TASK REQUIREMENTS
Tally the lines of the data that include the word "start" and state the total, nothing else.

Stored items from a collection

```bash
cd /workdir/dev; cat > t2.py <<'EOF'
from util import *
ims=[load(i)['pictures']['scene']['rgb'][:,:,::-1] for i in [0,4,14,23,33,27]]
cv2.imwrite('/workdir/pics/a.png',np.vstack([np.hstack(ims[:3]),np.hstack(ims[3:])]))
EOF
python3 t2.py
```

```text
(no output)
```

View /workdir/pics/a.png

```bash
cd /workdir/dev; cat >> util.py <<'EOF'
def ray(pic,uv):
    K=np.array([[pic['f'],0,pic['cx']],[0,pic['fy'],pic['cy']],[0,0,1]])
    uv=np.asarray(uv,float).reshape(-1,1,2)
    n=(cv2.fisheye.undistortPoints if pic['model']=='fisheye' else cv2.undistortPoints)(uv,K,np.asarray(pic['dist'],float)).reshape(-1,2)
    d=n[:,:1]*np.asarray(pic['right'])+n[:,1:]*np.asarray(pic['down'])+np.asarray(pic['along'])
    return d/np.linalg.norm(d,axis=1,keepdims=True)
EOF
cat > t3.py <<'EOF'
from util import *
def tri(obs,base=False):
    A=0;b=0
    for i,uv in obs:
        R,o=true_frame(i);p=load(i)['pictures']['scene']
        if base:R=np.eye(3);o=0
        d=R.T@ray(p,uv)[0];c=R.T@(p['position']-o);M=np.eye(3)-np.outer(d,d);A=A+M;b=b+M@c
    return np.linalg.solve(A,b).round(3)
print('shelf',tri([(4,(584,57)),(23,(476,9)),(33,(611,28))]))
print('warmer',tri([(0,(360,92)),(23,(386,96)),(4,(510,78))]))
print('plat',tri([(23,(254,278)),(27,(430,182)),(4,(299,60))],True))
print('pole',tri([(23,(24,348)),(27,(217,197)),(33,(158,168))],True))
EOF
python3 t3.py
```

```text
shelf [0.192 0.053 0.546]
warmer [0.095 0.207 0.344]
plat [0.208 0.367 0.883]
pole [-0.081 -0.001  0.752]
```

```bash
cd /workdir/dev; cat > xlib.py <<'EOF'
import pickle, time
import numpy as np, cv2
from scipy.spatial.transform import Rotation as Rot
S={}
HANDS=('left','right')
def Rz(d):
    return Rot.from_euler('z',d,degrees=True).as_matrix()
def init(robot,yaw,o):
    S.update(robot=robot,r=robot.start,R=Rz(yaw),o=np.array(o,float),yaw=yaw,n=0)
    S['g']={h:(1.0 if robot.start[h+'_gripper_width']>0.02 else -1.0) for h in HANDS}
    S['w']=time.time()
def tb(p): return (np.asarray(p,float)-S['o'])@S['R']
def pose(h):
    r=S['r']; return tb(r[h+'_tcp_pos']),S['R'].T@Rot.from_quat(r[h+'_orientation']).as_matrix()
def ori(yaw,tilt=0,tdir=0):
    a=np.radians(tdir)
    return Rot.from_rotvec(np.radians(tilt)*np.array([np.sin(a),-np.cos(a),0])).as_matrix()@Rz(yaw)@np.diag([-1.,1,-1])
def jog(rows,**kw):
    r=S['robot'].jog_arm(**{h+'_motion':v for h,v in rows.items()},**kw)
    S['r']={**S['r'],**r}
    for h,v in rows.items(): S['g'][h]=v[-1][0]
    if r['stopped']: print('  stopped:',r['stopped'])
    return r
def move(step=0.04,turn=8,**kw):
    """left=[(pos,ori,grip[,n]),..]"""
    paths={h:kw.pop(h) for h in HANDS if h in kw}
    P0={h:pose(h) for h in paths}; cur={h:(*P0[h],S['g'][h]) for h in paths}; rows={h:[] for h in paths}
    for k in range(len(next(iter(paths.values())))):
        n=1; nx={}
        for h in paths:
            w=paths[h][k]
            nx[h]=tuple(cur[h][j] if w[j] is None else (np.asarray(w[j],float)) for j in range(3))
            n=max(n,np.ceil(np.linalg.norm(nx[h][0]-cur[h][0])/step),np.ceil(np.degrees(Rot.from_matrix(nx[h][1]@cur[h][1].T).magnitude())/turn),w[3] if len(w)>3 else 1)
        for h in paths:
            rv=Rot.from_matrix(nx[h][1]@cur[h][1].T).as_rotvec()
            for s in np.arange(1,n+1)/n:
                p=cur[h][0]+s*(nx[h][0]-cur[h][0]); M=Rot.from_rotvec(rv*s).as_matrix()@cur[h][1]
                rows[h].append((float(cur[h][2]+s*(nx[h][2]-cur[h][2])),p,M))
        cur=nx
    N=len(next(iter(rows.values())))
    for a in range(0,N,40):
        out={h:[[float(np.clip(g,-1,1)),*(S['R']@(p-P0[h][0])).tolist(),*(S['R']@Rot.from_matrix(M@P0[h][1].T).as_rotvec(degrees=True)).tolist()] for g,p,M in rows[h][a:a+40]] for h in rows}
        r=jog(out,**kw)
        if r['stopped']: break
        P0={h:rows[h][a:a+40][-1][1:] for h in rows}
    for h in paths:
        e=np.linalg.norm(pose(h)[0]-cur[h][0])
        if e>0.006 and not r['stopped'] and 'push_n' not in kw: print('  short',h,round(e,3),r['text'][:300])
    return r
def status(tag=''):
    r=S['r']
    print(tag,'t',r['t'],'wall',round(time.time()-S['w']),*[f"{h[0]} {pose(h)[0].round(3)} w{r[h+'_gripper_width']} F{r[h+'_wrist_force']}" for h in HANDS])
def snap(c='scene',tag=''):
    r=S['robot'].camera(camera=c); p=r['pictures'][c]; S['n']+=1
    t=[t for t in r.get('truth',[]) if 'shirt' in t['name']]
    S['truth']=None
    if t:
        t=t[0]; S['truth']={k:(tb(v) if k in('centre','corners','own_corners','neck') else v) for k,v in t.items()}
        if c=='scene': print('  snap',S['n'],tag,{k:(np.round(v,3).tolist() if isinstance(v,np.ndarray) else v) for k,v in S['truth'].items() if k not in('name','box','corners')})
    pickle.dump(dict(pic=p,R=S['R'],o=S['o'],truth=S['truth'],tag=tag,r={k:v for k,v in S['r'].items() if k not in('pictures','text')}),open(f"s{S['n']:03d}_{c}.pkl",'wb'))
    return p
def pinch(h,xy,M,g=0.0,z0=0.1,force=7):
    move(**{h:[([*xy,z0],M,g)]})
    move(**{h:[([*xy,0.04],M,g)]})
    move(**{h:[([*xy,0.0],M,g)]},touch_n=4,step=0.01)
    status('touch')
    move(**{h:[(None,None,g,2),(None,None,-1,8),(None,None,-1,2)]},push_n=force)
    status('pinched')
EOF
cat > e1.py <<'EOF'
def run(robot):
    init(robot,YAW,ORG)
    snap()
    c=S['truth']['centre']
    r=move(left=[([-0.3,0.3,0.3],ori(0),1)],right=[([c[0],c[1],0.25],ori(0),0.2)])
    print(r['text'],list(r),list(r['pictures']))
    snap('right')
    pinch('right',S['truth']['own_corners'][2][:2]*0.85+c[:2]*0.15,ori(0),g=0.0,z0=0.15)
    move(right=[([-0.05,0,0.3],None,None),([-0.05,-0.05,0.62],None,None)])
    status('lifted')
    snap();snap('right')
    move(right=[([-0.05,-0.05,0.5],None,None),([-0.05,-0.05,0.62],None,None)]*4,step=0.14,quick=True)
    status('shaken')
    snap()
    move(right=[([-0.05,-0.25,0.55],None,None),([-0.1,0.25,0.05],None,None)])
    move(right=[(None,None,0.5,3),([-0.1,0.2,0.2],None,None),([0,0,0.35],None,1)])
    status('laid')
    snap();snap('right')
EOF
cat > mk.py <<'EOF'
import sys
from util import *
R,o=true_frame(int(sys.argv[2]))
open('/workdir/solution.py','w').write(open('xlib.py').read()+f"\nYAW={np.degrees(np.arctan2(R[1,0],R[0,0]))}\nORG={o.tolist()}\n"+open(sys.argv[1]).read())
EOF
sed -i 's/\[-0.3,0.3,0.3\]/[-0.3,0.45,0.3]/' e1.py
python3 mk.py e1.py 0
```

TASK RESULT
2